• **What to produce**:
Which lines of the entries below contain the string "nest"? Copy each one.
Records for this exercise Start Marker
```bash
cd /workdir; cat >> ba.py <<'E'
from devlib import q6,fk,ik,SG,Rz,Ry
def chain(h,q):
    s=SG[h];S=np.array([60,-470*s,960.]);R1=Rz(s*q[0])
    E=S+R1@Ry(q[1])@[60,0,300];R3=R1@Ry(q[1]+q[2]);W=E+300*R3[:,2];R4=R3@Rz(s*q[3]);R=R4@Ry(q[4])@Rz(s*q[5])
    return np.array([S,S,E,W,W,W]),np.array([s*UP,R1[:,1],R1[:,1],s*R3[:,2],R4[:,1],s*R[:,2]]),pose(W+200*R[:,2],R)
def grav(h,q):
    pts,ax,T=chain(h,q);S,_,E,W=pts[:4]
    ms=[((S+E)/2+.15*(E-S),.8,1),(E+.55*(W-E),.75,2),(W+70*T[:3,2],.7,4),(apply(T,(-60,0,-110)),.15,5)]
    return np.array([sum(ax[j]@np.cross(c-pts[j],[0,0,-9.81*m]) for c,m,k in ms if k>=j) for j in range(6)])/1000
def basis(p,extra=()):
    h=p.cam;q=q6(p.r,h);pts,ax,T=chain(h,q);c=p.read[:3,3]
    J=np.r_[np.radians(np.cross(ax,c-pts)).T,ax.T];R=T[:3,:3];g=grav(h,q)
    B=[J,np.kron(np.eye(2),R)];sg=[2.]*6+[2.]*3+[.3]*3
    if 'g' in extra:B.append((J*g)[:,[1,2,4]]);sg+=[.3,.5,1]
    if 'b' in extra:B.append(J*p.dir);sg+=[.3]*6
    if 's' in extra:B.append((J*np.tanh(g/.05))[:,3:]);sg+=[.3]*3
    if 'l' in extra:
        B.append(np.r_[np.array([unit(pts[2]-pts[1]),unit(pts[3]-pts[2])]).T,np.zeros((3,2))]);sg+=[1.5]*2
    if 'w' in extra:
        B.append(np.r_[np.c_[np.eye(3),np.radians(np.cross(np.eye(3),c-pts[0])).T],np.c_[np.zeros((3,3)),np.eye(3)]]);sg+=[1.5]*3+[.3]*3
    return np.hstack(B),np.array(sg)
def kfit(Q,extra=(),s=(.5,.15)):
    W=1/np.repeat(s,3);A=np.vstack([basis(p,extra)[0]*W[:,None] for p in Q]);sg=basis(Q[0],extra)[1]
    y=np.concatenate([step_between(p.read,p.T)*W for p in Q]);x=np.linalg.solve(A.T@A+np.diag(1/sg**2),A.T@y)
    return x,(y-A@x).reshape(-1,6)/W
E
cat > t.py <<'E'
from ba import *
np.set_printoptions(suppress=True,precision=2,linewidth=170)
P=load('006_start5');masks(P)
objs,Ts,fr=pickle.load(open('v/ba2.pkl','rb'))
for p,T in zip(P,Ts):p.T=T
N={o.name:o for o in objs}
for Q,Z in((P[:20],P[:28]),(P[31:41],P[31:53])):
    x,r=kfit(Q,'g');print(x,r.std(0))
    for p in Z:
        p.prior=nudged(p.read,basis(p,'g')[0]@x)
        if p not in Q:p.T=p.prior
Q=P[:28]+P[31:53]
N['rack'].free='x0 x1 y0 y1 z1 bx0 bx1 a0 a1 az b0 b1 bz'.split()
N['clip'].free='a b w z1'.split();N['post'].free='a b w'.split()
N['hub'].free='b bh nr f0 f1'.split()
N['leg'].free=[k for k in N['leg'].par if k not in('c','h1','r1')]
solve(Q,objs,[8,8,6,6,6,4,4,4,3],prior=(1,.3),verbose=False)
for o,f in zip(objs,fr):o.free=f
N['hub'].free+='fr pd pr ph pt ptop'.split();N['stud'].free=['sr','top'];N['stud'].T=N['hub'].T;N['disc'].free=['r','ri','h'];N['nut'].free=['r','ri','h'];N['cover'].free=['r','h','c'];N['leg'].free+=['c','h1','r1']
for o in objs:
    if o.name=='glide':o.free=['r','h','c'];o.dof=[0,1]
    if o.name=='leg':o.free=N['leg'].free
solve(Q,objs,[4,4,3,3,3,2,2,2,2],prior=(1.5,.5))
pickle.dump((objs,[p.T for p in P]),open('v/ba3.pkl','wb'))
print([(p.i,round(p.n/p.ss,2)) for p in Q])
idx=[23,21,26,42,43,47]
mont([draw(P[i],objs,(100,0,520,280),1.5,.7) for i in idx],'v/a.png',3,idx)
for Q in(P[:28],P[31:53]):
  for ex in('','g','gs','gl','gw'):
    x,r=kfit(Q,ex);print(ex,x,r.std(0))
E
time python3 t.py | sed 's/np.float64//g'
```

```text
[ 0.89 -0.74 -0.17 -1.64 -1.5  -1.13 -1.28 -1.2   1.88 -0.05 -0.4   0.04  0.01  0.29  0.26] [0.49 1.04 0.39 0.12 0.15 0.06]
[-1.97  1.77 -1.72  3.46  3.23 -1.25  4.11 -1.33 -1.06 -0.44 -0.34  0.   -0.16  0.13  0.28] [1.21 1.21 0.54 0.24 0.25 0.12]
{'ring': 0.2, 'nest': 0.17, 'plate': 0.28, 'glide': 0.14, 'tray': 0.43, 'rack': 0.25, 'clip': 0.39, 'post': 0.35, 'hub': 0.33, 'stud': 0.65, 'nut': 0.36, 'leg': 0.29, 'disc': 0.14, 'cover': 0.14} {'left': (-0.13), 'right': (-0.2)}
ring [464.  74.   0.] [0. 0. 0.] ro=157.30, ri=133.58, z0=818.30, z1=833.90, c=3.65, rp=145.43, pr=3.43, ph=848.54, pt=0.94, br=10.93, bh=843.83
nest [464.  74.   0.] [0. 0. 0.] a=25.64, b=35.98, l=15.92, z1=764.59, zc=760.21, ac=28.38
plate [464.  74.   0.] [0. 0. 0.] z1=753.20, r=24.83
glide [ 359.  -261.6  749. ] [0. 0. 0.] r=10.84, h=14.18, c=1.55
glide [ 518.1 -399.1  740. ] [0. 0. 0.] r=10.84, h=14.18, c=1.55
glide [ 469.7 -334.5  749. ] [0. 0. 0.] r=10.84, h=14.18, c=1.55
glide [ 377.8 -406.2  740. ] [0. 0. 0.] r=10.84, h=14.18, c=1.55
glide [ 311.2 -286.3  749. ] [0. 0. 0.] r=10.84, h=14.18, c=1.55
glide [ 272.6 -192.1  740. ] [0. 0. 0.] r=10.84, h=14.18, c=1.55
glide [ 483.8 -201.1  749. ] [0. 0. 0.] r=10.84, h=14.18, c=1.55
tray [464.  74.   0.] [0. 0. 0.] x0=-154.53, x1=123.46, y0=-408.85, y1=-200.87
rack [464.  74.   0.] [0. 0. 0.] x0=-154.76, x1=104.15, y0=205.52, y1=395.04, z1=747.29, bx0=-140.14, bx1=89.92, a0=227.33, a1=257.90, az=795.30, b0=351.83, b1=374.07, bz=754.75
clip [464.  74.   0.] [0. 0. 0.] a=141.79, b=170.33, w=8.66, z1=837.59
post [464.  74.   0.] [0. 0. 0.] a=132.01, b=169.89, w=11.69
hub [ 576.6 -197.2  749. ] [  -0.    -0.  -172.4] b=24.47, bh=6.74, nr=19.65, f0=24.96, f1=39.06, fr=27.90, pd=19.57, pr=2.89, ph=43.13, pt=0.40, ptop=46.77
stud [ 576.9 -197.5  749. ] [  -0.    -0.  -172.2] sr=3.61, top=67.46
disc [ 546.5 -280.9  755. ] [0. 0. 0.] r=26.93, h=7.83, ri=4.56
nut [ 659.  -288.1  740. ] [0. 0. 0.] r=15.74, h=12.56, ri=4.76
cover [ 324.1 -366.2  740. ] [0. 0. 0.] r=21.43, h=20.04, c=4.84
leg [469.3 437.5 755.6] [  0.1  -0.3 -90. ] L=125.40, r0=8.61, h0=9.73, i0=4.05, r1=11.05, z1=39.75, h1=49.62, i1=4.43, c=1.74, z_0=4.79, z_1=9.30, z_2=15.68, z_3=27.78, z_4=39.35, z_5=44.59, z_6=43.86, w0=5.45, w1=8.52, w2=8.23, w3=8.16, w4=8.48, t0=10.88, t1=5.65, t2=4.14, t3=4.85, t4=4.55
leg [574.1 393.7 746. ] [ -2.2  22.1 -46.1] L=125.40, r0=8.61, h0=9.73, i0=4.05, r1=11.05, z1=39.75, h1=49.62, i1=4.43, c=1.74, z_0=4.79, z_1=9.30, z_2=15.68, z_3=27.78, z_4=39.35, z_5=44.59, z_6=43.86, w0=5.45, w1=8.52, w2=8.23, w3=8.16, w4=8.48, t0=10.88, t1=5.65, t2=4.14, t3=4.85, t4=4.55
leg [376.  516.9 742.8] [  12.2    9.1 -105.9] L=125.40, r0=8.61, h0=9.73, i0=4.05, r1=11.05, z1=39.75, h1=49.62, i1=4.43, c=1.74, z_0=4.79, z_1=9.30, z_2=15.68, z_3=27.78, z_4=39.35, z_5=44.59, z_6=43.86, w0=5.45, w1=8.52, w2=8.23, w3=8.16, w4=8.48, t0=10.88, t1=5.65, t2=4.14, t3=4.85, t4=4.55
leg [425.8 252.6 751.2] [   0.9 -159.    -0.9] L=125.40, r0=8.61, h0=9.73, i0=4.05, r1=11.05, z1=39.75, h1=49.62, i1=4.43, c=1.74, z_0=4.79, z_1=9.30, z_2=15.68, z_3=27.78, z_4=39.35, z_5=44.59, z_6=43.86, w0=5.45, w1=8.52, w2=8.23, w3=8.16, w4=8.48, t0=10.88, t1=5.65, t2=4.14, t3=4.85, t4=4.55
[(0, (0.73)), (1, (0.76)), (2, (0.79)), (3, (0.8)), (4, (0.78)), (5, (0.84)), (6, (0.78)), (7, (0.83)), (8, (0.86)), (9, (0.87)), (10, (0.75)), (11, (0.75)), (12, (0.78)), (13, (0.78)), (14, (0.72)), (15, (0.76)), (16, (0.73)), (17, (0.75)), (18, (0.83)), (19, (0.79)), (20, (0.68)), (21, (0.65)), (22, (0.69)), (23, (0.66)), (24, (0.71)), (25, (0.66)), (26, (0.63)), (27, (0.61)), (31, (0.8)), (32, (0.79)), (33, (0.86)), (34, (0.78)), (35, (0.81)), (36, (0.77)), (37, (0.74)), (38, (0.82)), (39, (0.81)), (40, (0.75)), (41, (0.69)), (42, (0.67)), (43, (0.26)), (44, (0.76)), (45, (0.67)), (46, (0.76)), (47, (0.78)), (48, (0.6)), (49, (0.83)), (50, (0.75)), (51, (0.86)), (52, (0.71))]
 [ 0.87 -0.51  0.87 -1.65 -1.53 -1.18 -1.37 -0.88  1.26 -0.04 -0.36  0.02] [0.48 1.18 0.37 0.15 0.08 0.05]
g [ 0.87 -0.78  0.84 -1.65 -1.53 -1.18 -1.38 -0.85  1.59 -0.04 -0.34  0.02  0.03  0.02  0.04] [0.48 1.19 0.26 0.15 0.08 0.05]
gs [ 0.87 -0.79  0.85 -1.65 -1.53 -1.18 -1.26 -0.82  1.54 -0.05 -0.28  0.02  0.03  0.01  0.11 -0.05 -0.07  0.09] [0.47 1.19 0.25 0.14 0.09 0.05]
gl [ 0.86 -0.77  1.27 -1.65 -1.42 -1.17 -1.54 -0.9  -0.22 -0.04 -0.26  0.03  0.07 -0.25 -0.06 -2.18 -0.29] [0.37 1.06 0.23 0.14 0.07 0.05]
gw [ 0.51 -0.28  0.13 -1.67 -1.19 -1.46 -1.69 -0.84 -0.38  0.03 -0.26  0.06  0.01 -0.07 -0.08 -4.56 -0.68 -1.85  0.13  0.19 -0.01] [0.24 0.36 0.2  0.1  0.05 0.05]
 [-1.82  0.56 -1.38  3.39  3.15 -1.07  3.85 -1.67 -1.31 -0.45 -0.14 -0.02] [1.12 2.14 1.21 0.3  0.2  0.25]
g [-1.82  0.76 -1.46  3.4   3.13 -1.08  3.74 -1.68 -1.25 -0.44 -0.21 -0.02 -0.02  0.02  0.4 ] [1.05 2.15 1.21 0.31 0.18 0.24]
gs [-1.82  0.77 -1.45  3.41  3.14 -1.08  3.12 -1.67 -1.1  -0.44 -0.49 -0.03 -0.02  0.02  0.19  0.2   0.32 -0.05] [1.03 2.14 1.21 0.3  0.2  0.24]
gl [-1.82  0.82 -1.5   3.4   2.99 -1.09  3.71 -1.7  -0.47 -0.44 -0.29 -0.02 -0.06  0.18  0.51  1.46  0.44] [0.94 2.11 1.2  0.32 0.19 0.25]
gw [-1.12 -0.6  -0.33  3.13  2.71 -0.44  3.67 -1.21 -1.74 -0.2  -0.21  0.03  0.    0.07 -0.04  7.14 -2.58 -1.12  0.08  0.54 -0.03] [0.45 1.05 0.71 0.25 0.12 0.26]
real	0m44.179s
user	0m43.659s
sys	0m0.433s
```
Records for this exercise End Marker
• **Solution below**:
{'ring': 0.2, 'nest': 0.17, 'plate': 0.28, 'glide': 0.14, 'tray': 0.43, 'rack': 0.25, 'clip': 0.39, 'post': 0.35, 'hub': 0.33, 'stud': 0.65, 'nut': 0.36, 'leg': 0.29, 'disc': 0.14, 'cover': 0.14} {'left': (-0.13), 'right': (-0.2)}
nest [464.  74.   0.] [0. 0. 0.] a=25.64, b=35.98, l=15.92, z1=764.59, zc=760.21, ac=28.38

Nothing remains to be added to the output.